Девушка отошла настолько, что разговор уже не долетал до нее, и села, обхватив руками колени.
— Вот, — сказал Эль Сордо. — Сделать это все — невелика задача. Но чтобы потом при дневном свете уйти отсюда и добраться до другого места — это уже задача потруднее.
— Правильно, — сказал Роберт Джордан. — Я об этом думал. Ведь и мне придется уходить при дневном свете.
— Ты один, — сказал Эль Сордо. — А нас много.
— А что, если вернуться в лагерь и ждать темноты, а потом уже уходить? — сказала Пилар, отхлебнув из стакана и снова отставив его.
— Это тоже очень опасно, — возразил Эль Сордо. — Это, пожалуй, еще опаснее.
— Представляю себе, — сказал Роберт Джордан.
— Сделать это ночью было бы пустое дело, — сказал Эль Сордо. — Но раз ты ставишь условие, что это надо днем, все осложняется.
— Я знаю.
— А если ты все-таки сделаешь это ночью?
— Меня расстреляют.
— Если ты сделаешь это днем, тебя скорей всего тоже расстреляют, а заодно и всех нас.

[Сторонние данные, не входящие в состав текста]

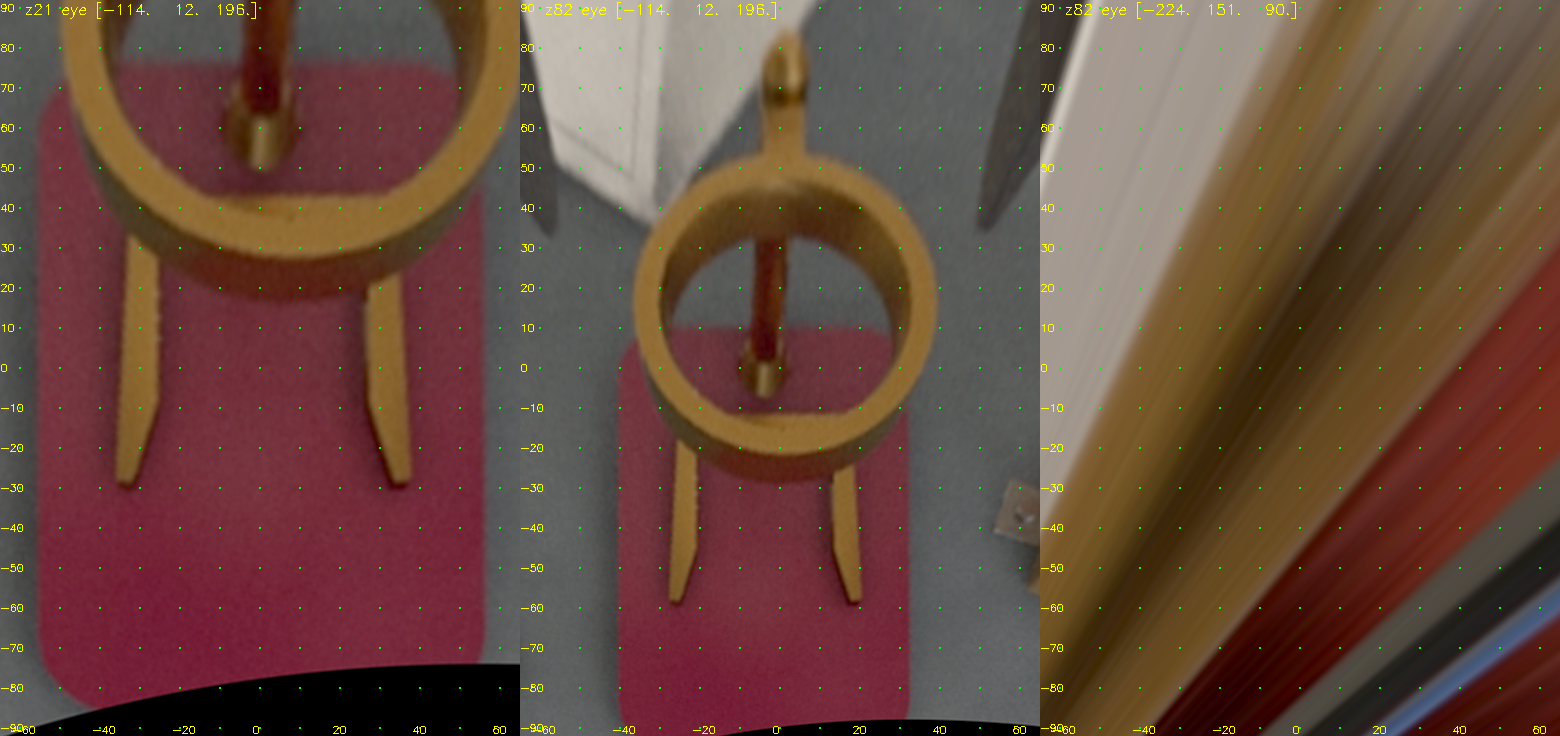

— Для меня это уже не так важно, поскольку мост будет взорван, — сказал Роберт, Джордан. — Но я понимаю теперь, в чем вся загвоздка. При дневном свете вы не можете организовать отход.
— Вот то-то и есть, — сказал Эль Сордо. — Нужно будет — так сможем. Но я хочу, чтоб ты понял, чем люди озабочены и почему сердятся. Ты так говоришь о переходе в Гредос, как будто это военные маневры, которые ничего не стоит выполнить. Нам попасть в Гредос можно только чудом.
Роберт Джордан молчал.
— Выслушай меня, — сказал Эль Сордо. — Я сегодня много говорю. Но это для того, чтобы лучше можно было понять друг друга. Мы здесь вообще держимся чудом. Сделали это чудо лень и глупость фашистов, но все это только до поры до времени. Правда, мы очень осторожны, никого и ничего здесь, в горах, не трогаем.
— Я знаю.
— Но после дела с мостом нам придется уходить. Надо крепко подумать над тем, как уходить.
— Понятно.
— Вот, — сказал Эль Сордо. — А теперь надо поесть. Я очень много говорил.
— Никогда не слышала, чтоб ты так много разговаривал, — сказала Пилар. — Может, от этого? — Она приподняла стакан.
— Нет, — Эль Сордо покачал головой. — Это не от виски. Это от того, что у меня еще никогда не было о чем так много говорить.
— Я оценил твою помощь и твою верность Республике, — сказал Роберт Джордан. — Я оценил трудность, которую создает время, назначенное для взрыва.
— Не будем говорить об этом, — сказал Эль Сордо. — Мы здесь для того, чтобы сделать все, что можно. Но это нелегко.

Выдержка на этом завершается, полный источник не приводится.